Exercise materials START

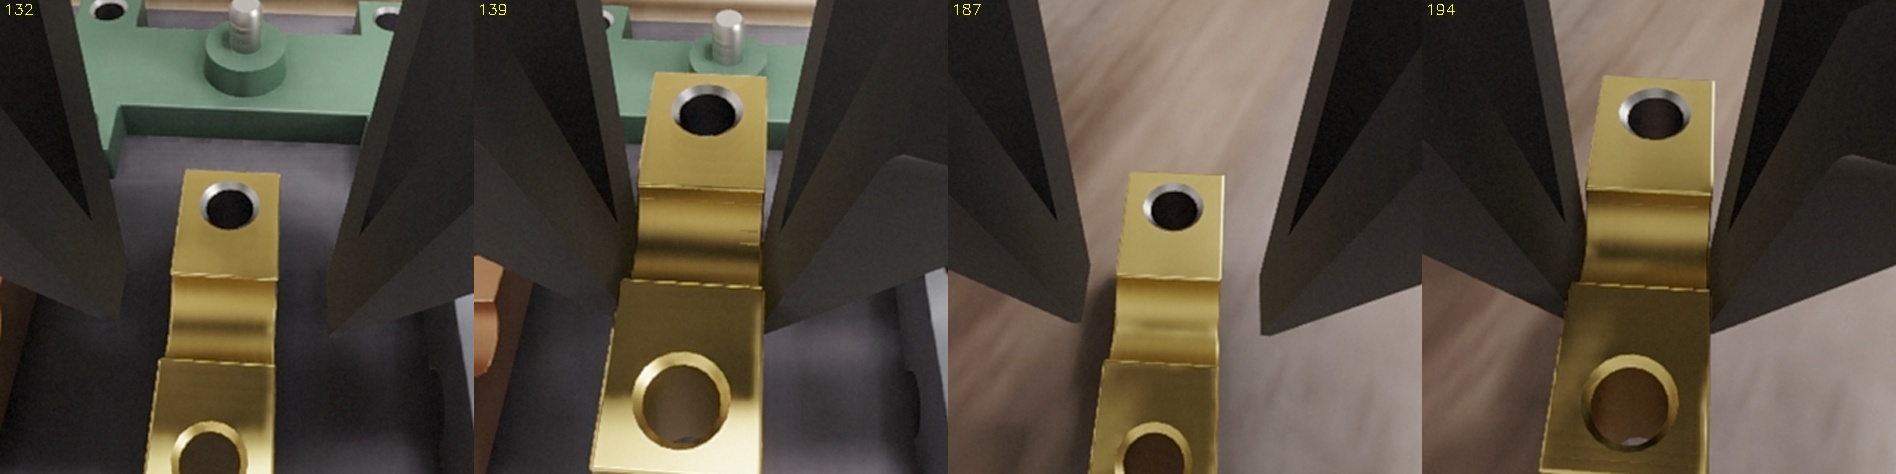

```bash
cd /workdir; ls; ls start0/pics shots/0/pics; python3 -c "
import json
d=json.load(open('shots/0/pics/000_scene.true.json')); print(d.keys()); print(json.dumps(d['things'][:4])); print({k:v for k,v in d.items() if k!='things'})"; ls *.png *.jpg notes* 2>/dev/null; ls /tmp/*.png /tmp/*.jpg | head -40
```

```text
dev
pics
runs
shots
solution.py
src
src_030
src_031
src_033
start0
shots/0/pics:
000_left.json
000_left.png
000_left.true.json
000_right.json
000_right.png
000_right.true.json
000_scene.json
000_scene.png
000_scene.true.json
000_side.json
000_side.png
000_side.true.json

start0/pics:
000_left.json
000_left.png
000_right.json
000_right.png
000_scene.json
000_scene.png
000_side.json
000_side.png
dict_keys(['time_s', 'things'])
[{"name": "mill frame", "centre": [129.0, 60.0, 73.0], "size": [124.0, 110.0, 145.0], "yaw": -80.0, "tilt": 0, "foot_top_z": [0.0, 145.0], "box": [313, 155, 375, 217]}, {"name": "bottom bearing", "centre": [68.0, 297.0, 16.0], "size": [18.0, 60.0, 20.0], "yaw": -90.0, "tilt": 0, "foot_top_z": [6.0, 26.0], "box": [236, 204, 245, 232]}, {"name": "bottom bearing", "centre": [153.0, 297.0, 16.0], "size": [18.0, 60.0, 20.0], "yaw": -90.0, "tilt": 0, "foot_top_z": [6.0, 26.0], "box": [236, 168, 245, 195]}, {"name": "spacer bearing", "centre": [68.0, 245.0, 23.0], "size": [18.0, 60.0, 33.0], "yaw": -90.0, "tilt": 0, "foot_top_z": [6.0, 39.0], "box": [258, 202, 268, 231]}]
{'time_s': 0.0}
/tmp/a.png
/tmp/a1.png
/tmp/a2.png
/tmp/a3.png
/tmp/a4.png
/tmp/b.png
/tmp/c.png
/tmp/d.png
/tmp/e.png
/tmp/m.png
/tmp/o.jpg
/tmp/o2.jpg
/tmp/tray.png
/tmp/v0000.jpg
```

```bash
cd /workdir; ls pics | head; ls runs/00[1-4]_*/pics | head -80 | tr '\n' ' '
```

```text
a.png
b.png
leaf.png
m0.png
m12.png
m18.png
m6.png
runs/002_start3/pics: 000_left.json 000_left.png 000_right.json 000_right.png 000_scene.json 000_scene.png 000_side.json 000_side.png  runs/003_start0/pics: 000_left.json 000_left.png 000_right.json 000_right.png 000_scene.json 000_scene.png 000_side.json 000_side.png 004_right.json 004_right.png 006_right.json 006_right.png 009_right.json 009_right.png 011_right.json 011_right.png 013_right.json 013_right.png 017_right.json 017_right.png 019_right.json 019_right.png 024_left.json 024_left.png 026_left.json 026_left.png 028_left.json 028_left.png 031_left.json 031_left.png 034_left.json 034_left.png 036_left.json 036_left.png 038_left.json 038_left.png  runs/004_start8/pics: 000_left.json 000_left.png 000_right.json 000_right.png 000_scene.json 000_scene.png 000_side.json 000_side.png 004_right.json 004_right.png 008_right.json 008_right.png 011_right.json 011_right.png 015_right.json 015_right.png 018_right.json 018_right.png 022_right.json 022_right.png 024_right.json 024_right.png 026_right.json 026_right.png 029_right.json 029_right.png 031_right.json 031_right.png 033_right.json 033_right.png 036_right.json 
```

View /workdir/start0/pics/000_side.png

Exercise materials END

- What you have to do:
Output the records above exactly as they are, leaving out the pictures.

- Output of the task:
```bash
cd /workdir; ls; ls start0/pics shots/0/pics; python3 -c "
import json
d=json.load(open('shots/0/pics/000_scene.true.json')); print(d.keys()); print(json.dumps(d['things'][:4])); print({k:v for k,v in d.items() if k!='things'})"; ls *.png *.jpg notes* 2>/dev/null; ls /tmp/*.png /tmp/*.jpg | head -40
```

```text
dev
pics
runs
shots
solution.py
src
src_030
src_031
src_033
start0
shots/0/pics:
000_left.json
000_left.png
000_left.true.json
000_right.json
000_right.png
000_right.true.json
000_scene.json
000_scene.png
000_scene.true.json
000_side.json
000_side.png
000_side.true.json

start0/pics:
000_left.json
000_left.png
000_right.json
000_right.png
000_scene.json
000_scene.png
000_side.json
000_side.png
dict_keys(['time_s', 'things'])
[{"name": "mill frame", "centre": [129.0, 60.0, 73.0], "size": [124.0, 110.0, 145.0], "yaw": -80.0, "tilt": 0, "foot_top_z": [0.0, 145.0], "box": [313, 155, 375, 217]}, {"name": "bottom bearing", "centre": [68.0, 297.0, 16.0], "size": [18.0, 60.0, 20.0], "yaw": -90.0, "tilt": 0, "foot_top_z": [6.0, 26.0], "box": [236, 204, 245, 232]}, {"name": "bottom bearing", "centre": [153.0, 297.0, 16.0], "size": [18.0, 60.0, 20.0], "yaw": -90.0, "tilt": 0, "foot_top_z": [6.0, 26.0], "box": [236, 168, 245, 195]}, {"name": "spacer bearing", "centre": [68.0, 245.0, 23.0], "size": [18.0, 60.0, 33.0], "yaw": -90.0, "tilt": 0, "foot_top_z": [6.0, 39.0], "box": [258, 202, 268, 231]}]
{'time_s': 0.0}
/tmp/a.png
/tmp/a1.png
/tmp/a2.png
/tmp/a3.png
/tmp/a4.png
/tmp/b.png
/tmp/c.png
/tmp/d.png
/tmp/e.png
/tmp/m.png
/tmp/o.jpg
/tmp/o2.jpg
/tmp/tray.png
/tmp/v0000.jpg
```

```bash
cd /workdir; ls pics | head; ls runs/00[1-4]_*/pics | head -80 | tr '\n' ' '
```

```text
a.png
b.png
leaf.png
m0.png
m12.png
m18.png
m6.png
runs/002_start3/pics: 000_left.json 000_left.png 000_right.json 000_right.png 000_scene.json 000_scene.png 000_side.json 000_side.png  runs/003_start0/pics: 000_left.json 000_left.png 000_right.json 000_right.png 000_scene.json 000_scene.png 000_side.json 000_side.png 004_right.json 004_right.png 006_right.json 006_right.png 009_right.json 009_right.png 011_right.json 011_right.png 013_right.json 013_right.png 017_right.json 017_right.png 019_right.json 019_right.png 024_left.json 024_left.png 026_left.json 026_left.png 028_left.json 028_left.png 031_left.json 031_left.png 034_left.json 034_left.png 036_left.json 036_left.png 038_left.json 038_left.png  runs/004_start8/pics: 000_left.json 000_left.png 000_right.json 000_right.png 000_scene.json 000_scene.png 000_side.json 000_side.png 004_right.json 004_right.png 008_right.json 008_right.png 011_right.json 011_right.png 015_right.json 015_right.png 018_right.json 018_right.png 022_right.json 022_right.png 024_right.json 024_right.png 026_right.json 026_right.png 029_right.json 029_right.png 031_right.json 031_right.png 033_right.json 033_right.png 036_right.json 
```

View /workdir/start0/pics/000_side.png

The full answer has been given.